How to recognize what is, and what is not tail recursion?

Question

Sometimes it's simple enough (if the self call is the last statement, it's tail recursion), but there are still cases that confuse me. A professor told me that "if there's no instruction to execute after the self-call, it's tail recursion". How about these examples (disregard the fact that they don't make much sense) :

a) This one should be tail recursive, seeing how the self-call is the last statement, and there's nothing left to execute after it.

function foo(n)
{
    if(n == 0)
        return 0;
    else
        return foo(n-2);
}

b) But how about this one? It should be a tail call, because if the condition is true, nothing except it will be executed, but it's not the last statement?

function foo(n)
{
    if(n != 0)
        return foo(n-2);
    else
        return 0;
}

c) How about this one? In both cases, the self call will be the last thing executed :

function foo(n)
{
    if(n == 0)
        return 0;
    else    
    {
        if(n > 100)
            return foo(n - 2);
        else
            return foo(n - 1);
    }
}

Answer 1

It might help you to think about this in terms of how tail-call optimisations are actually implemented. That's not part of the definition, of course, but it does motivate the definition.

Typically when a function is called, the calling code will store any register values that it will need later, on the stack. It will also store a return address, indicating the next instruction after the call. It will do whatever it needs to do to ensure that the stack pointer is set up correctly for the callee. Then it will jump to the target address[*] (in this case, the same function). On return, it knows the return value is in the place specified by the calling convention (register or stack slot).

For a tail call, the caller doesn't do this. It ignores any register values, because it knows it won't need them later. It sets up the stack pointer so that the callee will use the same stack the caller did, and it doesn't set itself up as the return address, it just jumps to the target address. Thus, the callee will overwrite the same stack region, it will put its return value in the same location that the caller would have put its return value, and when it returns, it will not return to its caller, but will return to its caller's caller.

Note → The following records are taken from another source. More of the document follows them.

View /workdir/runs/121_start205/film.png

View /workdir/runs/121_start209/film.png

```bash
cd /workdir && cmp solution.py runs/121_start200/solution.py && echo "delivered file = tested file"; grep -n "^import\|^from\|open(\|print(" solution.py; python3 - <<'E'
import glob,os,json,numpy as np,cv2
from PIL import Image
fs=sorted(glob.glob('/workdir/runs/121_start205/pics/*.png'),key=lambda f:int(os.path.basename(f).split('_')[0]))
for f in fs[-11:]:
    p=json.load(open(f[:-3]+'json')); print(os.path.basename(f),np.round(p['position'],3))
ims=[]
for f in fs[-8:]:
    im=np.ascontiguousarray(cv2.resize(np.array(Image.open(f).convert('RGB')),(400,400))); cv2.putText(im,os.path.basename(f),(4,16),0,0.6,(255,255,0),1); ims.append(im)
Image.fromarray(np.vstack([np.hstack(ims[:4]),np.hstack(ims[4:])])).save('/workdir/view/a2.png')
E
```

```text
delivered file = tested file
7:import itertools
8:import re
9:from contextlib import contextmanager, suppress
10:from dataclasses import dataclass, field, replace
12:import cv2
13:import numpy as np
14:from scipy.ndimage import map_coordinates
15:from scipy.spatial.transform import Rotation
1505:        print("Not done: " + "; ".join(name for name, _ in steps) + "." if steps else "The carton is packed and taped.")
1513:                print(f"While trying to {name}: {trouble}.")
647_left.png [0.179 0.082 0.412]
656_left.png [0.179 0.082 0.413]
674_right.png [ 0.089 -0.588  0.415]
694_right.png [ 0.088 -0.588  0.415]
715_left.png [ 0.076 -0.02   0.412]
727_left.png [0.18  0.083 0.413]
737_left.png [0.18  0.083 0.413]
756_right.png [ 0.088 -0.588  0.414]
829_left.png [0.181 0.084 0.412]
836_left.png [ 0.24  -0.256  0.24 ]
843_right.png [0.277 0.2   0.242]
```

Therefore, informally, a function is tail-recursive when it is possible for a tail call optimisation to occur, and when the target of the tail call is the function itself. The effect is more or less the same as if the function contained a loop, and instead of calling itself, the tail call jumps to the start of the loop. This means there must be no variables needed after the call (and indeed no "work to do", which in a language like C++ means nothing to be destructed), and the return value of the tail call must be returned by the caller.

This is all for simple/trivial tail-recursion. There are transformations that can be used to make something tail-recursive which isn't already, for example introducing extra parameters, that store some information used by the "bottom-most" level of recursion, to do work that would otherwise be done on the "way out". So for instance:

int triangle(int n) {
    if (n == 0) return 0;
    return n + triangle(n-1);
}

can be made tail-recursive, either by the programmer or automatically by a smart enough compiler, like this:

int triangle(int n, int accumulator = 0) {
    if (n == 0) return accumulator;
    return triangle(n-1, accumulator + n);
}

Therefore, the former function might be described as "tail recursive" by someone who's talking about a smart enough language/compiler. Be prepared for that variant usage.

[*] Storing a return address, moving the stack pointer, and jumping, may or may not be wrapped up in a single opcode by the architecture, but even if not that's typically what happens.